Students Treated Like Children During Cringe-Fest Advisory. North Middlesex Regional High School—what are we even doing anymore?
By The ClearScope Network | @ClearScopeNet
September 5, 2025
Welcome back, North Middlesex students! And in case you forgot you were in high school, your first two weeks of Advisory made absolutely sure to remind you… that you’re apparently still in third grade.
In what many students are calling "cringey," and "awkward," North Middlesex Regional High School kicked off what used to be FLEX Block with a painfully outdated video on bullying titled “It Only Takes One.” Spoiler alert: it only took one minute to realize this was going to be a waste of time.
The short film features painfully stereotypical characters — the Mean Girls trio, the Awkward Target, and a final scene that tries (and fails) to tug at heartstrings with a dramatic handshake. Yes, really. The acting? Wooden. The message? Fine in theory. The execution? Pure elementary school energy and an embarrassment for the school.
Because nothing says “we trust our young adults” like a worksheet, students were then told to open their Advisory Journals™ (yes, this is real) and reflect on deep questions such as:
What do you think happened before the video?
What is the red-haired girl thinking?
What about the mean girls?
Why did other students get out their phones?
Would you have shaken hands?
What happened after the video?
What is a bully, and why do people bully?
Let’s be clear: these are questions that would feel more at home in a second-grade circle time than in a room full of teenagers, some of whom are a semester away from voting or already eligible to vote.
The Death of FLEX Block
Here’s what makes this worse: until this year, that same time period was FLEX Block—an effective part of the school day where students could pick which teacher to visit, collaborate with friends, or get the academic support they actually needed. It was student-driven, useful, and respected by the people who needed it most: the students themselves.
But FLEX is gone. Why? Because, according to administration, too many students were “wandering the school" and "not using the time wisely." So instead of cracking down on those skipping or misusing it, they scrapped it entirely—punishing everyone.
Now, everyone is locked into Advisory. No movement, no freedom to seek help from the teachers they actually need. Just pre-packaged "community building" fluff.
The problem isn’t that students don’t want structure. The problem is that this structure feels detached from reality, like someone in a boardroom googled “fun classroom activities” without realizing they’re in a high school.
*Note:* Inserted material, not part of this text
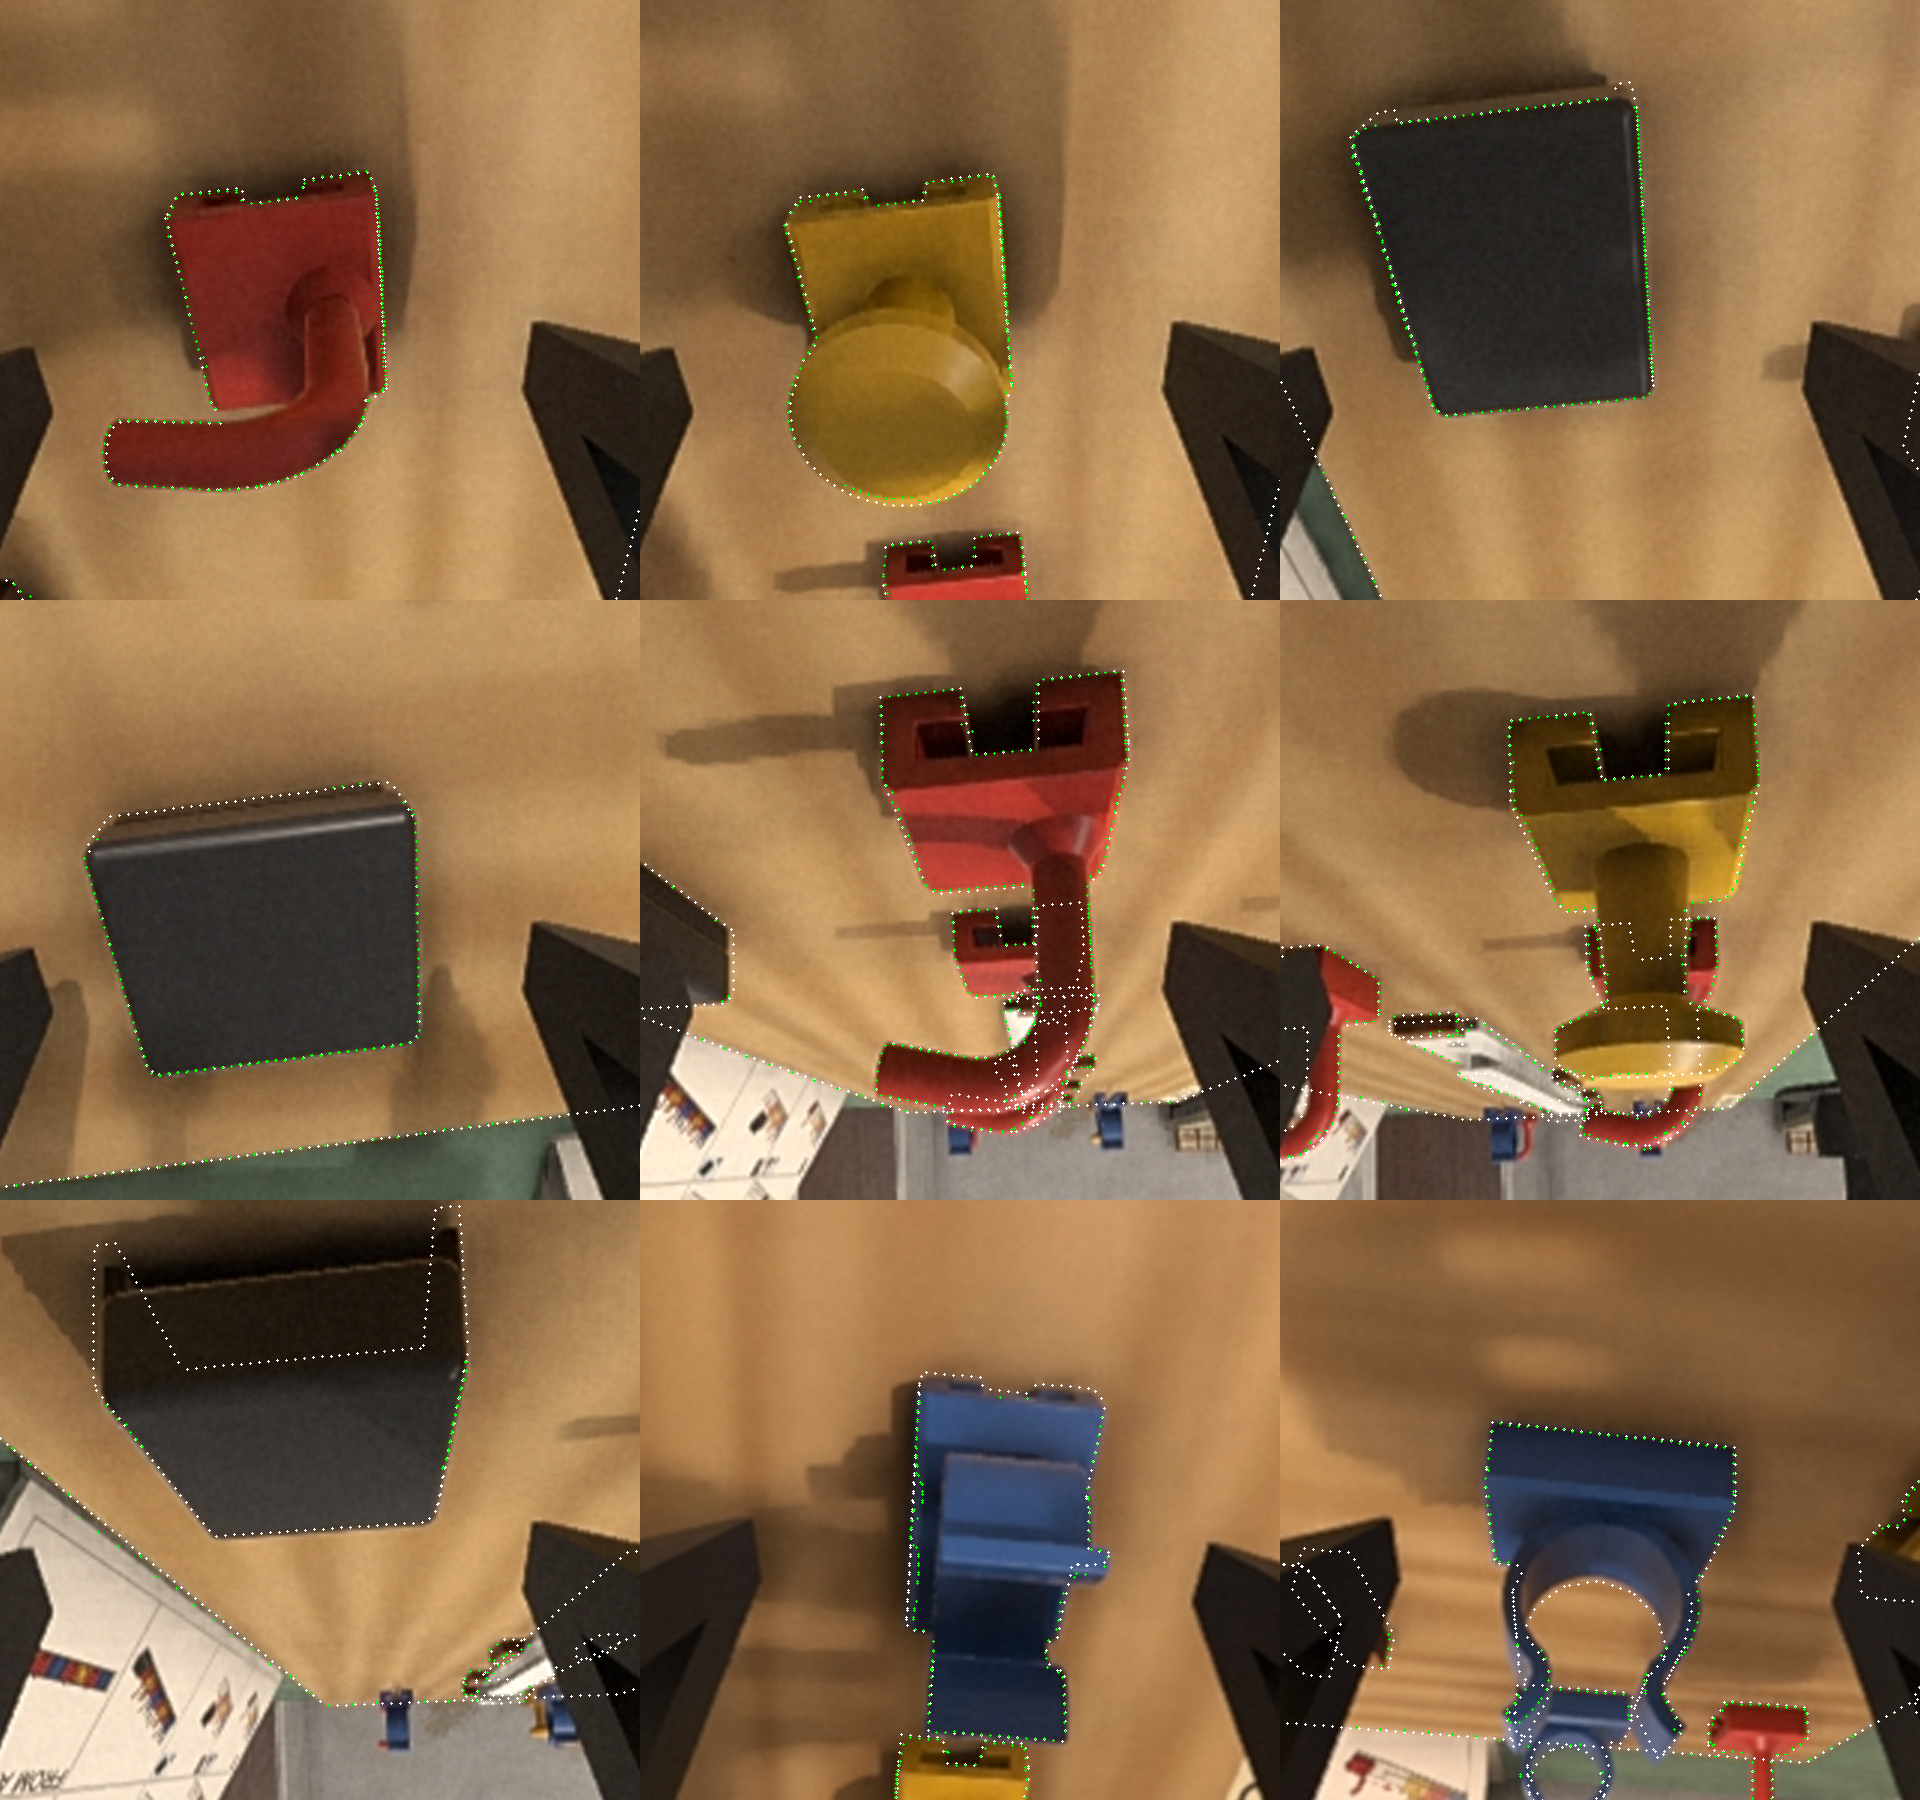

High schoolers don’t need to pretend they’re in the third grade. They need time to catch up on work, decompress, and actually talk to the people they already trust—like their teachers or classmates.
It’s been said that Advisory will eventually evolve into something more FLEX-like. But so far, all students have seen is community building games, forced convos, and activities better suited for a 3rd grade morning meeting. If that evolution is coming, where is it?
Let’s be clear: North Middlesex students aren’t asking for a free-for-all. They’re asking for respect, autonomy, and a space that recognizes they’re young adults—not toddlers.
If the administration truly believes in student growth, it’s time to start treating students like they can handle it. Give Advisory a purpose. Let students use that time meaningfully—even if it’s just a modified FLEX system where students stay in their assigned rooms but work on what they need.
By assigning performative empathy exercises and scripted interactions, the administration may be missing the bigger picture: Teenagers know when something is inauthentic. And when they feel talked down to, they tune out — fast.
Nobody is denying that bullying is a serious issue. And yes, real conversations about empathy and behavior matter. But turning a room full of juniors and seniors into passive viewers of a low-budget drama and then having them journal about hypothetical handshakes?
It’s not just ineffective — it’s condescending.
North Middlesex is filled with smart, capable, thoughtful students. Many are juggling AP classes, jobs, and leadership roles. They deserve programming that challenges them, that treats them like the near-adults they are — not like kids who need a moral-of-the-story video to figure out that bullying is bad.
Until then, Advisory risks becoming little more than a weekly exercise in forced cringery and quiet rebellion — a time slot better spent doing literally anything else.
But hey… it only takes one, right?
Stay sharp. Stay clear. Stay informed.